Schematic of the modified serine cycle (A), the homoserine cycle (B), the serine-threonine cycle (C), and the enhanced serine-threonine cycle (D). Solid arrows represent single-step reactions; dashed arrows indicate multi-step conversions; red arrows represent the serine biosynthesis pathway catalyzed by GlyA; fluorescent green arrows represent the serine biosynthesis pathway catalyzed by EcLtaE. Abbreviations: MDH: methanol dehydrogenase; FDH: formaldehyde dehydrogenase; CH2=H4F: 5,10-methylenetetrahydrofolate; GlyA: serine hydroxymethyl transferase; serA: phosphoglycerate dehydrogenase; H4F: tetrahydrofolate; CoA: coenzyme A; ATP: adenosine triphosphate; Sal: serine aldolase; LtaE: low-specificity L-threonine aldolase; EcLtaE: LtaE from E. coli; NADH: reduced form of nicotinamide-adenine dinucleotide; PQQH2: pyrroloquinoline quinol.

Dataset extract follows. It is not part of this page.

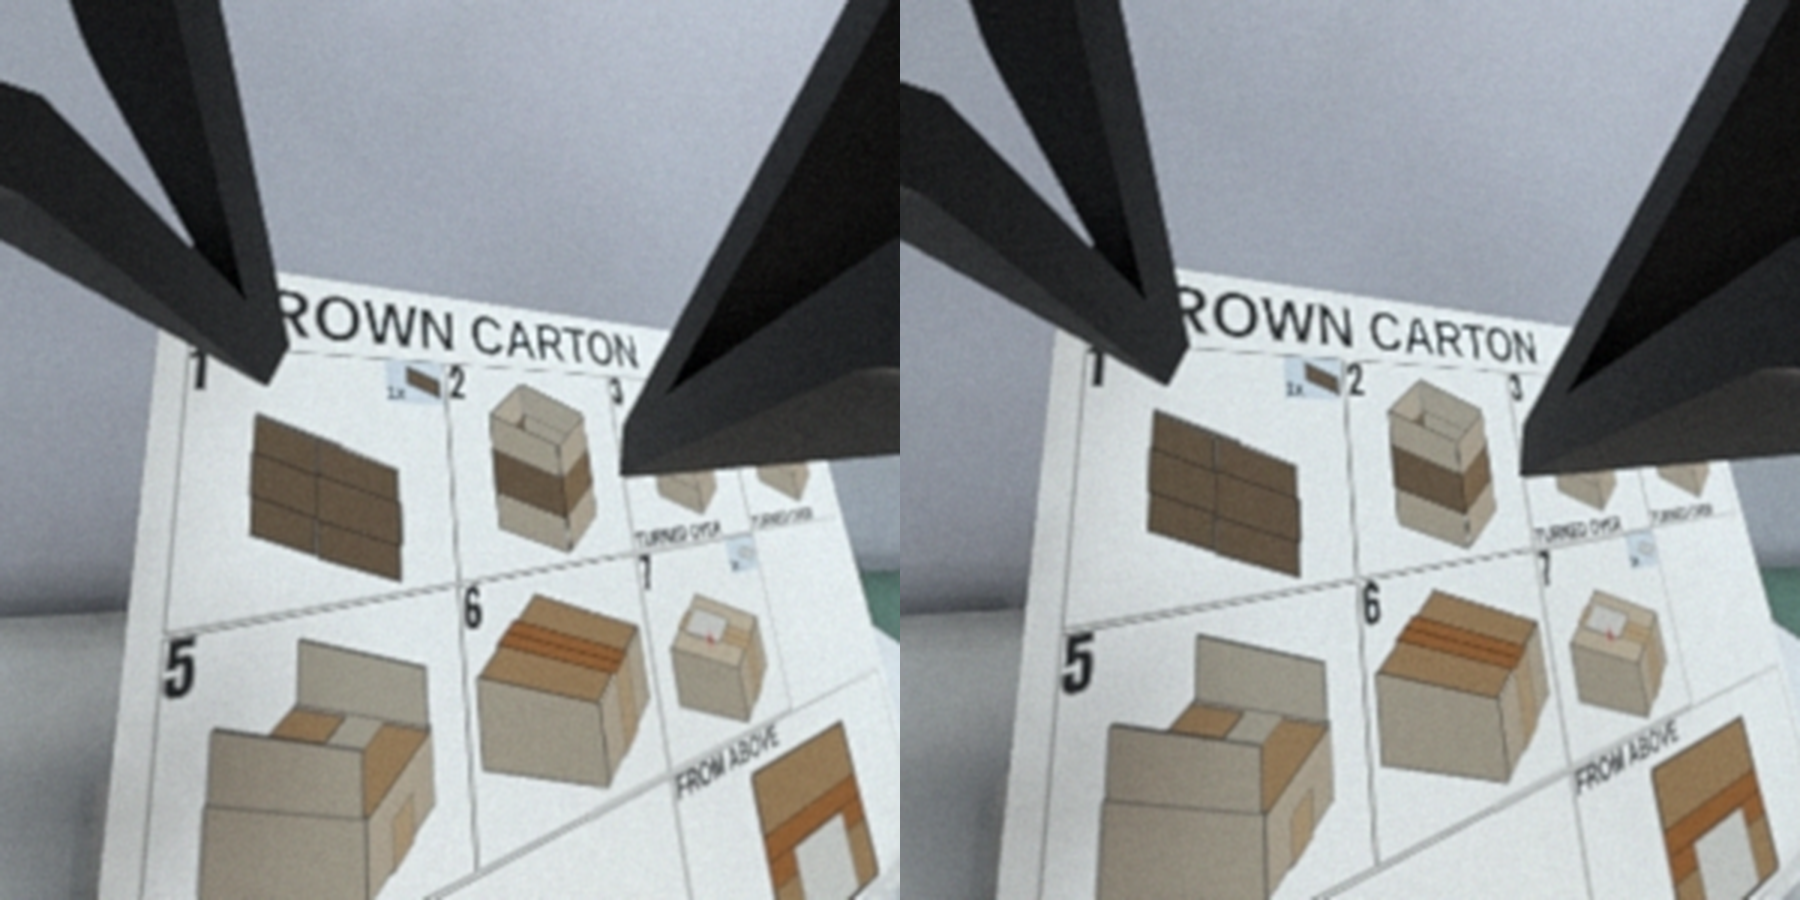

ENZYME ENGINEERING FOR METHANOL OXIDATION
In methanol assimilation pathways, methanol oxidation catalyzed by methanol dehydrogenase (MDH) or alcohol dehydrogenases (ADHs) constitutes an essential and irreplaceable step (19, 20). Nevertheless, accumulating evidence indicates that the inherent limitations of MDH—such as low catalytic efficiency and suboptimal substrate affinity—frequently render methanol oxidation a major rate-limiting step in C1 metabolic pathways (21). To circumvent this problem, a variety of MDHs have been identified and characterized, providing multiple catalytic options for methanol bioconversion (20). Among these, NAD^+^-dependent MDHs are particularly attractive due to their simple genetic basis, ease of heterologous expression and engineering, and concomitant generation of NADH, which supplies reducing power for biosynthetic processes. Strategies including enzyme screening, semi-rational design, and directed evolution have been widely applied to optimize MDH activity, substrate specificity, thermostability, and expression efficiency—collectively advancing methanol oxidation.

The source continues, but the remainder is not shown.